Peter menghela napas kasar lalu melempar batu yang ada di dekatnya ke sungai. Dia merasa begitu risau. Eleanor menatap Peter yang berada di sampingnya dengan tatapan tak terbaca. Saat Peter menoleh ke arahnya dan menatapnya tepat di mata, entah mengapa Eleanor mersa gelisah. Eleanor mengontrol emosinya dengan baik, dia menatap netra coklat Peter dengan tenang. Namun entah kenapa tangannya di bawah sana meremat rumput yang ada di tanah dengan kuat seperti menahan sesuatu.
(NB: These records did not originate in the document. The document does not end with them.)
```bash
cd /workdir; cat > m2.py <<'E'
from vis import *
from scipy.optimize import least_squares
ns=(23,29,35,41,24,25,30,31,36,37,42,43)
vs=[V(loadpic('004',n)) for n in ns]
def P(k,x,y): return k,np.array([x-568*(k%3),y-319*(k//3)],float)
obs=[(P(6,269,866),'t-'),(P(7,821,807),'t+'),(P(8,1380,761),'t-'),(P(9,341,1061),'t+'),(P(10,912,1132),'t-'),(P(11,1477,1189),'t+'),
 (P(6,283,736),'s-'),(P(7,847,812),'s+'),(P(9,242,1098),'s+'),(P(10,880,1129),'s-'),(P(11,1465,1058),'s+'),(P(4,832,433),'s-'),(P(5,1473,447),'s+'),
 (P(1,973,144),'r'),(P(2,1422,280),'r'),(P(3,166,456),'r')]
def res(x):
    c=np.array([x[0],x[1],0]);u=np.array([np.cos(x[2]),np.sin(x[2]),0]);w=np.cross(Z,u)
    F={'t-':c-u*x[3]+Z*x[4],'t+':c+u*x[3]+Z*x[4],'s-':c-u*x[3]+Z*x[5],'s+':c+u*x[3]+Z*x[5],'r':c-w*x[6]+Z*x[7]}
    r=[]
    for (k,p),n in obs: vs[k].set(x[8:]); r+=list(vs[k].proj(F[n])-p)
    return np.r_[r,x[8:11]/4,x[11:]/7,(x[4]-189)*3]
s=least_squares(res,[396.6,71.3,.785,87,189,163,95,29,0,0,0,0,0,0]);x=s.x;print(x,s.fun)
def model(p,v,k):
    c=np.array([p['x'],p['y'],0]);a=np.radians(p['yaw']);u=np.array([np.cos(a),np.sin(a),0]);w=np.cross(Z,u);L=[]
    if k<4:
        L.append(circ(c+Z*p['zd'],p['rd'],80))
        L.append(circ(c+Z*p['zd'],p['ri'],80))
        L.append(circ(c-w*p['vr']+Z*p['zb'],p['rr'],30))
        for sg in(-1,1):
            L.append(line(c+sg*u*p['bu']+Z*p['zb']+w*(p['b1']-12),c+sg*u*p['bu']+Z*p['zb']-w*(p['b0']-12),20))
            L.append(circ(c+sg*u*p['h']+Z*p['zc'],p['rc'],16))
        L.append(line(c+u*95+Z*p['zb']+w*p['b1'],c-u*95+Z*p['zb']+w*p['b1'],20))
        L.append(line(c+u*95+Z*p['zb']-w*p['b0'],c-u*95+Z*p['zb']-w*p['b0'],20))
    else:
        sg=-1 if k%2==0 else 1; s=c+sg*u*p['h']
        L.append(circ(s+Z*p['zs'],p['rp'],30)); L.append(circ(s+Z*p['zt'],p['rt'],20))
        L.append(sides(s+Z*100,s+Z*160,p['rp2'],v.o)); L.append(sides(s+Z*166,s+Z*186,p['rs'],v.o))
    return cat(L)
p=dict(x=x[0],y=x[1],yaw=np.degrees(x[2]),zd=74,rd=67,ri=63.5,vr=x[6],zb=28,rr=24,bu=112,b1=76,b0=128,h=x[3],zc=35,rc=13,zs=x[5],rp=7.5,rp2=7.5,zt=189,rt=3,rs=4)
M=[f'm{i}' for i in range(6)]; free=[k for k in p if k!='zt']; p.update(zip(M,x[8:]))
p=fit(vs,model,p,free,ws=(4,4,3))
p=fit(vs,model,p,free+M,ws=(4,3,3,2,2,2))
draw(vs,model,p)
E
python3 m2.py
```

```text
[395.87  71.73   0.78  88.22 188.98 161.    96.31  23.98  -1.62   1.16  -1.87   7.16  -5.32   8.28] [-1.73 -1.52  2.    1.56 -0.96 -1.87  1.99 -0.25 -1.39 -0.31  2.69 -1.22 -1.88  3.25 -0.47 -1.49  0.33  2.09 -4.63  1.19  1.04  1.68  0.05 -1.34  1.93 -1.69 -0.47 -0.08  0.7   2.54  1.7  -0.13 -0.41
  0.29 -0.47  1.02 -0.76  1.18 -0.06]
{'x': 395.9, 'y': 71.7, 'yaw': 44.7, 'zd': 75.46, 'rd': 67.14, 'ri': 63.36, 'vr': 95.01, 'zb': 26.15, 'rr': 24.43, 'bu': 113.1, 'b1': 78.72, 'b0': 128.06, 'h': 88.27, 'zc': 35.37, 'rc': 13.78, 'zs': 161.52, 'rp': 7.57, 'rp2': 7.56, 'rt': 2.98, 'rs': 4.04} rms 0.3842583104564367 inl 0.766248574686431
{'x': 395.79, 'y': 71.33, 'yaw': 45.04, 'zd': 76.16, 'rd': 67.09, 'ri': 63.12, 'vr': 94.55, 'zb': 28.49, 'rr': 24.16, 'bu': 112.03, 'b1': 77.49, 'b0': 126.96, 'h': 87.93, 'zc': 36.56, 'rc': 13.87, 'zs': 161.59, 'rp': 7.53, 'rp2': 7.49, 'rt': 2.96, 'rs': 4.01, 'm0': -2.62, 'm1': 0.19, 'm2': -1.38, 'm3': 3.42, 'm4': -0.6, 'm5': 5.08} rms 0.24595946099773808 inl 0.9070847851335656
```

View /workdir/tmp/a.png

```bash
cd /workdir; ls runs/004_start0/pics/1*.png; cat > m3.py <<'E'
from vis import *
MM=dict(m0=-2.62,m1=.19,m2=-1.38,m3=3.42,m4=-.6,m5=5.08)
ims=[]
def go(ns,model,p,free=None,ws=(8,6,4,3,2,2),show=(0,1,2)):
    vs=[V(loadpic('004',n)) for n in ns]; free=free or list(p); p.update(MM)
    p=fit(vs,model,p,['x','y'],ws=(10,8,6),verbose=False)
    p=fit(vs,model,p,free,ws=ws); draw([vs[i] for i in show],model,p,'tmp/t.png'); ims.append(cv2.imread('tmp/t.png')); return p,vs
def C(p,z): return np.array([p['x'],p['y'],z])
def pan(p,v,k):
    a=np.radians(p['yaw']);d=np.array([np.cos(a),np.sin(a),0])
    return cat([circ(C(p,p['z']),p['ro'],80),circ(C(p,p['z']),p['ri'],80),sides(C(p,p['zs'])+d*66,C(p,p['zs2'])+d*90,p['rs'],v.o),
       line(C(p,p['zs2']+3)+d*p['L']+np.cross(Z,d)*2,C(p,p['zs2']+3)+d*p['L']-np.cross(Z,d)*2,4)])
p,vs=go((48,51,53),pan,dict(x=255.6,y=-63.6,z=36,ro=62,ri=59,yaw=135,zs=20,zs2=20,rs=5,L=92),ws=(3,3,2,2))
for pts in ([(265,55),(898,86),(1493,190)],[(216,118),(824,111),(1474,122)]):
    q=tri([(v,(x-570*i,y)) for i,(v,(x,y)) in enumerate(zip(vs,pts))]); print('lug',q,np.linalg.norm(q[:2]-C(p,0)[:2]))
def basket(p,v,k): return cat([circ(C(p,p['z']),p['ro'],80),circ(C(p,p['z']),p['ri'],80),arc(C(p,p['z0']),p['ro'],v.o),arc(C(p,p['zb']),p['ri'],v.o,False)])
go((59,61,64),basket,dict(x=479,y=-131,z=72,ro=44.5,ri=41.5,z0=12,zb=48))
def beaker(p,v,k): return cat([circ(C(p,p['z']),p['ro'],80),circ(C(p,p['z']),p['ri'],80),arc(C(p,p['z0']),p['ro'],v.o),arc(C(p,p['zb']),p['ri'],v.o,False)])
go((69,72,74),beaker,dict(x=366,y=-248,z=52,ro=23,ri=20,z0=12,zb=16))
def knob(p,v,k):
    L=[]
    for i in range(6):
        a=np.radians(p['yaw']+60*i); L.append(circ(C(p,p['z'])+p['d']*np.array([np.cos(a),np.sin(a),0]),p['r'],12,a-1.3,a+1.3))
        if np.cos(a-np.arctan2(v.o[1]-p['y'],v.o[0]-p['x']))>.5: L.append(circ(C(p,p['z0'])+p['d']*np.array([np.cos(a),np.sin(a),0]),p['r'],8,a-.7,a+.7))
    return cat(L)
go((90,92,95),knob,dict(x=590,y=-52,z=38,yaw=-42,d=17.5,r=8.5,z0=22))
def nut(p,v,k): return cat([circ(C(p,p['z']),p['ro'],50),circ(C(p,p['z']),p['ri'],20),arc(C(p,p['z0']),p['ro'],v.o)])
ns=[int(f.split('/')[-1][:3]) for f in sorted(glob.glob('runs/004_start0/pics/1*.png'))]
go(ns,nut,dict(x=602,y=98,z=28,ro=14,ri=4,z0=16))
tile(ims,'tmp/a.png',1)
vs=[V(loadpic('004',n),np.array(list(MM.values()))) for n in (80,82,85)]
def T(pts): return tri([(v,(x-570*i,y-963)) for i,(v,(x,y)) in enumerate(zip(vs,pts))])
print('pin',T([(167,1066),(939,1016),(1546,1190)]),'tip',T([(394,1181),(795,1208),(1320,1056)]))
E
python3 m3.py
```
"Aku merasa begitu tak tahu diri sekarang. Namun, aku tak memiliki siapa-siapa lagi saat ini. Aku hanya memilikimu sebagai temanku dan aku bersyukur saat itu kau menolongku. Jika tidak, aku tak dapat membayangkan akan semengerikan apa hidupku. Aku berhutang budi begitu banyak kepada kau dan ibumu. Bolehkan aku memohon sekali lagi? Maukah kau ... menolongku Eleanor?"

Eleanor mengedipkan matanya dengan lambat. Meremat rumut di tanah lebih kuat, entah mengapa ia mengangguk tanda mengiyakan pinta Peter.